We have therefore come to the conclusion that section 168 (4) rescinds the constitutionally guaranteed power of the court to grant bail, through the court’s exercise of its discretion. It acts counter to the fundamental right of an accused person to apply for and receive the discretionary consideration of the court before which such accused person is brought, to maintain the already granted, or to grant bail. Its purpose and effect, if construed in accordance with the 1995 Constitution, results in its being contrary to Articles 23 (6) (a) and 28 (1) of the Constitution.

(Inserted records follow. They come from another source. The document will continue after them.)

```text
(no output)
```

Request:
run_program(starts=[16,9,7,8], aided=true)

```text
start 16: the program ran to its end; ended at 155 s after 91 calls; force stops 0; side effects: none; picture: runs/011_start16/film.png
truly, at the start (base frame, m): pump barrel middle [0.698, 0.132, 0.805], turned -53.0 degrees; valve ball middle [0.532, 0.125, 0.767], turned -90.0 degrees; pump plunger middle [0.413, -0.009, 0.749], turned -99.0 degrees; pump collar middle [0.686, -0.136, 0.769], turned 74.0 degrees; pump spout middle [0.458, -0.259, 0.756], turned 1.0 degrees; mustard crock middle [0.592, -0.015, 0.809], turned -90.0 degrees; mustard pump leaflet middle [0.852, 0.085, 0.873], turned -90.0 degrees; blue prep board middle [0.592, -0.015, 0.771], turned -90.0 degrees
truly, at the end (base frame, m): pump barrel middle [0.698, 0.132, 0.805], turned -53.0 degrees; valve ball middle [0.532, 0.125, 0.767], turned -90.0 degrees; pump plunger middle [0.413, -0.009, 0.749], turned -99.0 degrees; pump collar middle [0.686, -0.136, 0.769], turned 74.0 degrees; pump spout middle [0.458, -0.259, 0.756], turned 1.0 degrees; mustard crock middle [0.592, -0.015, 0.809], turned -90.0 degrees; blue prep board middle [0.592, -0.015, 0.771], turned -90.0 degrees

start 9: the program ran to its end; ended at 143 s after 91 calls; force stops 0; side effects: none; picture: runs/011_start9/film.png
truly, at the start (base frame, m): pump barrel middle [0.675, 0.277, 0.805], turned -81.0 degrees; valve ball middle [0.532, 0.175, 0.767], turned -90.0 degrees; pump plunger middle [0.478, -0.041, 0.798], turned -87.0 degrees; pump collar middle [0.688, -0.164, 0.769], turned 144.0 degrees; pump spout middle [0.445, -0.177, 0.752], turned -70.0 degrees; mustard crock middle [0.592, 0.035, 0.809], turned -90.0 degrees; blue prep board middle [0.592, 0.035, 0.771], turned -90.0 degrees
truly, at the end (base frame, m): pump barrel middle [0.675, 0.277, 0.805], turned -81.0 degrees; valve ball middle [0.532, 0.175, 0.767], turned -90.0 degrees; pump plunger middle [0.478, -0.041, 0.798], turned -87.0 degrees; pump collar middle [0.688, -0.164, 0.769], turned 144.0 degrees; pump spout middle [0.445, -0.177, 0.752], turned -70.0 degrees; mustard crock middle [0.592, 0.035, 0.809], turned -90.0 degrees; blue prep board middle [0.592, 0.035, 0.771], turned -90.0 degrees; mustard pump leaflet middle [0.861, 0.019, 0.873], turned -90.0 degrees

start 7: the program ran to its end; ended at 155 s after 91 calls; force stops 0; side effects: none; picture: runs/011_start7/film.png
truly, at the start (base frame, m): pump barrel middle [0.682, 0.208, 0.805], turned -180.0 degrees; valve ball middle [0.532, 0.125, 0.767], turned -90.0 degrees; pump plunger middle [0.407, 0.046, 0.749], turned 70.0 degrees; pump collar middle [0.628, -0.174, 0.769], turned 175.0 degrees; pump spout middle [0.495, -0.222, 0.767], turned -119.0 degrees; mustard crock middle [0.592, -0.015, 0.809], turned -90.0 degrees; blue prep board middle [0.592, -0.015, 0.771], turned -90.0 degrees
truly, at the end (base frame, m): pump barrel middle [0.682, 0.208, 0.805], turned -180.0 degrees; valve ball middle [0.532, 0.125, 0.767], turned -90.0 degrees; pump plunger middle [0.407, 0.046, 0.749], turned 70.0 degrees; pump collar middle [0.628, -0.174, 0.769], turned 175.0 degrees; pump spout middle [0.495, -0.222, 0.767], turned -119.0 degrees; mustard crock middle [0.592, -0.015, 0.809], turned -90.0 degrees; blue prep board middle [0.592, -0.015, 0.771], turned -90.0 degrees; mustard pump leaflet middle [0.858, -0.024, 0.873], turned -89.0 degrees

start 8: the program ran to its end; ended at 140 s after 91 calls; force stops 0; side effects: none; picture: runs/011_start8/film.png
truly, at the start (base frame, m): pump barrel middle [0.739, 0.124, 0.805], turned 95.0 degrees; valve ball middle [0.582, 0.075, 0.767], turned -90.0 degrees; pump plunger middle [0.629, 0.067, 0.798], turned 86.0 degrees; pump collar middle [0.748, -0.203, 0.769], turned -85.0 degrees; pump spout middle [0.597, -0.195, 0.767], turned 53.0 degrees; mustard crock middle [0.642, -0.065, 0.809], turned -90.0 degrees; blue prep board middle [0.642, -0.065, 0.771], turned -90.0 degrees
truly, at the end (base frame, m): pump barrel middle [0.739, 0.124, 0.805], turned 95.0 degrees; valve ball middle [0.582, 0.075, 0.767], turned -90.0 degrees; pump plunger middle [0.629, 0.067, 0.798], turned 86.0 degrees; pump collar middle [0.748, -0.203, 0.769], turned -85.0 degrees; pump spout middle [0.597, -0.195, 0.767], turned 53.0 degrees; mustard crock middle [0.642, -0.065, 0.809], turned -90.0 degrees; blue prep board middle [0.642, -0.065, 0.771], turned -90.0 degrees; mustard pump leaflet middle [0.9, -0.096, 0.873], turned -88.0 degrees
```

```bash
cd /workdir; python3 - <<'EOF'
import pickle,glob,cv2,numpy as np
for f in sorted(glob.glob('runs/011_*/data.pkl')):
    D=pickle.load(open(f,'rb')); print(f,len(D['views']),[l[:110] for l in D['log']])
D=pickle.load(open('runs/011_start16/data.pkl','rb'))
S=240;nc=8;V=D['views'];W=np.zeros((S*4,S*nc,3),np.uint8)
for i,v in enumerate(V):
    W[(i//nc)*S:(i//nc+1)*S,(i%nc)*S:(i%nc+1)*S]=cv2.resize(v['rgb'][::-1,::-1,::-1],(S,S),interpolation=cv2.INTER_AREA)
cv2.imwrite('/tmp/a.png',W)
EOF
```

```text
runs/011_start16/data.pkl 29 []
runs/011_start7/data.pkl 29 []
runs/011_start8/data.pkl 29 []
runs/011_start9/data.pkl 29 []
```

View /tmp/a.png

We hold that pursuant to Article 274 of the Constitution, section 168 (4) of the Magistrate’s Courts Act must be construed in such a way as to provide that:

  1. Bail granted, by a court of competent jurisdiction, to a person arrested in connection of a criminal case does not automatically lapse by reason only of the fact of that person being committed to the High Court for trial.

  1. Subject to being competently seized of jurisdiction under the law, the court committing an accused person to the High Court for trial, has power derived from Article 23 (6) (a) of the Constitution to maintain bail already granted or to grant bail to an accused person, or to cancel bail for sufficient reason, after hearing the parties concerned on the matter.

This decision is binding on this court and on all magistrates’ courts. Bail should be maintained by the court committing an accused person except where that court, for sufficient reason, considers that bail ought to be cancelled. Sufficient cause does not include the mere fact of committal.

I perused the record of committal and found that the Magistrate did not furnish any reason for cancellation for the applicant’s bail. It would appear that the Learned Magistrate cancelled bail by virtue of the provisions of section 168 (4) of the Magistrate’s Courts Act, simply because of the fact of committal. As indicated in the authority cited above, such a practice was declared unconstitutional and it is for that reason that I decided to re-instate the applicant’s bail pending trial.

In the circumstances I found merit in the application and ordered the accused to be released on bail on the following terms; -

  1. The applicant is to execute a non-cash bond of Shs. 5,000,000/=.

  2. Each of the sureties is to execute a non-cash bond of Shs. 10,000,000/=.

  3. The applicant is to report to the Assistant Registrar of this Court on the first Tuesday of every Month until the commencement of his trial or further orders of the court and to the Officer in Charge of Criminal Investigations at Arua Police Station on the last working day of every month until the commencement of his trial or further orders of the court.

It is for those reasons that the application was allowed and an order made for the release of the applicant on bail subject to him meeting the above conditions.

Dated at Arua this 1st day of November, 2016.